In a standard mammogram, the tech takes two images of each breast; one lateral image and another diagonal image. You will need to rearrange your breast position between the two images to get the most accurate view.

If you have breast implants, your radiographer will take four extra images (in addition to the standard four images) of your breast during a mammogram to get a more comprehensive view of your breast tissue. These additional images are called implant displacement (ID) views.

ID views are challenging to obtain and can be uncomfortable for the patient, especially for women with excess scar tissue around the implant. The breast implant is pushed back against the chest wall to get accurate images, and the remaining breast tissue is pulled forward.

Breast ultrasound

A breast ultrasound is not typically used on its own to diagnose breast cancer. However, it can be a useful secondary tool to view and confirm abnormalities detected during a screening mammography or physical exam.

A breast ultrasound is also used for patients with breast implants to gain a more in-depth view of the breast tissue.

During your ultrasound, the technician applies a lubricating gel to your breast to facilitate better imaging and allow the transducer wand to glide more easily. They move the wand around your breasts and armpits to capture images from every angle. The wand sends out soundwaves that echo off structures inside your chest wall, producing images.

Needle biopsy

If your doctor cannot make a definitive cancer diagnosis from imaging methods, they may prescribe a needle biopsy. A needle biopsy is a way to take a breast tissue sample to analyze under a microscope. The procedure involves inserting a hollow needle with a cutting tool attachment into your breast tissue.
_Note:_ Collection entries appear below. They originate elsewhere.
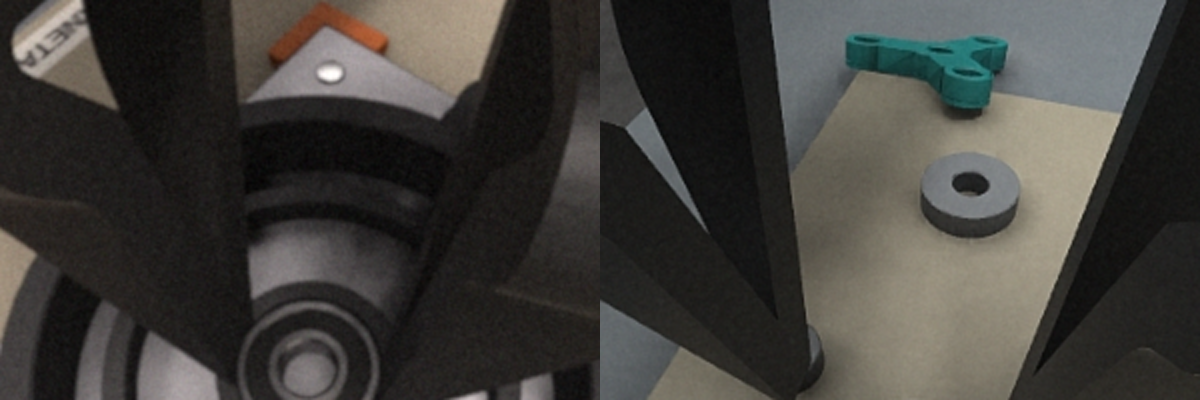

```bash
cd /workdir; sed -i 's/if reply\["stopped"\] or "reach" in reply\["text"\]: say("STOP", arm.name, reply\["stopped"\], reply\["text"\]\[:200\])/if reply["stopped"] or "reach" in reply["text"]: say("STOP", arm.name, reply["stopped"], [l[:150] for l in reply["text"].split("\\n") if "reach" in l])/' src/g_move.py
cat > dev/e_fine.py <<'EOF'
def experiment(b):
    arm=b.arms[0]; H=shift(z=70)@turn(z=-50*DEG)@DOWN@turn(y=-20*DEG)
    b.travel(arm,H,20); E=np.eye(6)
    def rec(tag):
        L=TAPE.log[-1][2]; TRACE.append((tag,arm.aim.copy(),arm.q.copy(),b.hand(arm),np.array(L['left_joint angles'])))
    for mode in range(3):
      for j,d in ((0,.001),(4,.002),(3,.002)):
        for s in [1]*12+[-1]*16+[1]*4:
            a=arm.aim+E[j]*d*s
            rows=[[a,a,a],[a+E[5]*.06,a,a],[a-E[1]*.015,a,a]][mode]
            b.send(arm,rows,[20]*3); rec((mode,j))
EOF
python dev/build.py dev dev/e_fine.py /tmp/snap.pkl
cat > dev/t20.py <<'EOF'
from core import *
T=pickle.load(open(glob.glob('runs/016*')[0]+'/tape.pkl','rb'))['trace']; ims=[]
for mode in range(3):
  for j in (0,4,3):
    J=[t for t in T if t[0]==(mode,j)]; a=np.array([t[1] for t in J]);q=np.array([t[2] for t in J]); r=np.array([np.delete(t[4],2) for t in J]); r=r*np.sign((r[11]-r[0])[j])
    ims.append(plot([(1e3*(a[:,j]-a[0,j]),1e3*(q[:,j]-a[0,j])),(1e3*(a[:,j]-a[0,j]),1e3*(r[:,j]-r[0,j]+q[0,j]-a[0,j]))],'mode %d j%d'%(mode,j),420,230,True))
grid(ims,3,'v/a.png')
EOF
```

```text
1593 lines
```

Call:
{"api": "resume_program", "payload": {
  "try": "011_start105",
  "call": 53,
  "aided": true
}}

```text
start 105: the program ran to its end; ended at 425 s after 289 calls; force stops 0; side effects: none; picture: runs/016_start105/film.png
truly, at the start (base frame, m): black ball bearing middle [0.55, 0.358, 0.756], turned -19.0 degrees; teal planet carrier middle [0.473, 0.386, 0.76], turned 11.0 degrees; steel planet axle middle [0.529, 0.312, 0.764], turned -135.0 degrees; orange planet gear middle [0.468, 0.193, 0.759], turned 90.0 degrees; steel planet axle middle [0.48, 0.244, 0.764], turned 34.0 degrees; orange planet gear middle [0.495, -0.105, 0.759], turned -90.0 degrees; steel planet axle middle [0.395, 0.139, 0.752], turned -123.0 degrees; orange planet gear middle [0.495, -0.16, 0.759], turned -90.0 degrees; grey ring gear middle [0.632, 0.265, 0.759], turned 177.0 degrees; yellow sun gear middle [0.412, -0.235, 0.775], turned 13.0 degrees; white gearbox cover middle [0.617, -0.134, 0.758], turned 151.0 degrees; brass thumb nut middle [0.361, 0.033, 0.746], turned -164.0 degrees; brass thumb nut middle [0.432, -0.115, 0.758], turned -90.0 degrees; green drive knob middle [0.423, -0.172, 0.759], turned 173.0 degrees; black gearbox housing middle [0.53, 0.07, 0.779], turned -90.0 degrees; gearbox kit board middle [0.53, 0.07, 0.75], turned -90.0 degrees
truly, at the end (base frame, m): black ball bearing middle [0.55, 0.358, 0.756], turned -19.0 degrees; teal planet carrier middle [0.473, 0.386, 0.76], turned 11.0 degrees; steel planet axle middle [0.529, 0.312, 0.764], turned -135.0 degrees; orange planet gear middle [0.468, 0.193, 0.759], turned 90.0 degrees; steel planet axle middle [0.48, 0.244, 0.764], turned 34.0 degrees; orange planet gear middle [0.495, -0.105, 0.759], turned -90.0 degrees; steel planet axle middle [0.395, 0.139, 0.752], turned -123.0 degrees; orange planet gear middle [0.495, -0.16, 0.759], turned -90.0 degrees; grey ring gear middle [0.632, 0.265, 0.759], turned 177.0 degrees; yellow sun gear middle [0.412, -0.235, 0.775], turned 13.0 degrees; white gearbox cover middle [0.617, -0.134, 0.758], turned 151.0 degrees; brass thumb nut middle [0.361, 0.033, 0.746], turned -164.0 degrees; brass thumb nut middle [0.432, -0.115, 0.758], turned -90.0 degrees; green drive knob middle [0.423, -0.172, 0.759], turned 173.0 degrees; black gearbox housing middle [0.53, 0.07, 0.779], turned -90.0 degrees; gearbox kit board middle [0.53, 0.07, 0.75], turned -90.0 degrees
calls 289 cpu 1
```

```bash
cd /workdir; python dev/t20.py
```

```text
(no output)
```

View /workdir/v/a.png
If you have breast implants, there is a small risk that the needle could damage the implant.

Breast Implants Risks

Do Breast Implants Increase the Risk of Cancer?

Breast implants do not increase your risk of developing cancer or suffering from a cancer recurrence. Breast cancer risk factors include age, a family history of cancer, being overweight, smoking, and having specific genetic markers.

However, breast implants have been linked with a type of blood cancer called breast implant-associated anaplastic large cell lymphoma (BIA-ALCL). However, this type of cancer is extremely rare. The American Society of Plastic Surgeons reports that as of 2019, there were only 809 confirmed cases of BIA-ALCL worldwide.

BIA-ALCL is primarily associated with textured implants. The FDA reports 457 cases of BIA-ALCL, and more than 300 of these cases had textured implants.

Can I Still Recieve Breast Cancer Treatment With Implants?

Women with breast implants can still receive treatment for breast cancer. However, the treatment can affect the appearance of your implants, and the implants could reduce the efficacy of some treatments.

For women undergoing radiotherapy, the radiation can cause fibrous tissue to develop around the implants. This can lead to a condition called capsular contracture. Capsular contracture is when the scar tissue around the implant tightens and can deform the appearance of your implants. In severe cases, capsular contracture can cause intense pain, and the implants may need to be removed.

If you need a mastectomy, your surgeon may need to remove or shift the location of your implant to excise the cancerous tissue.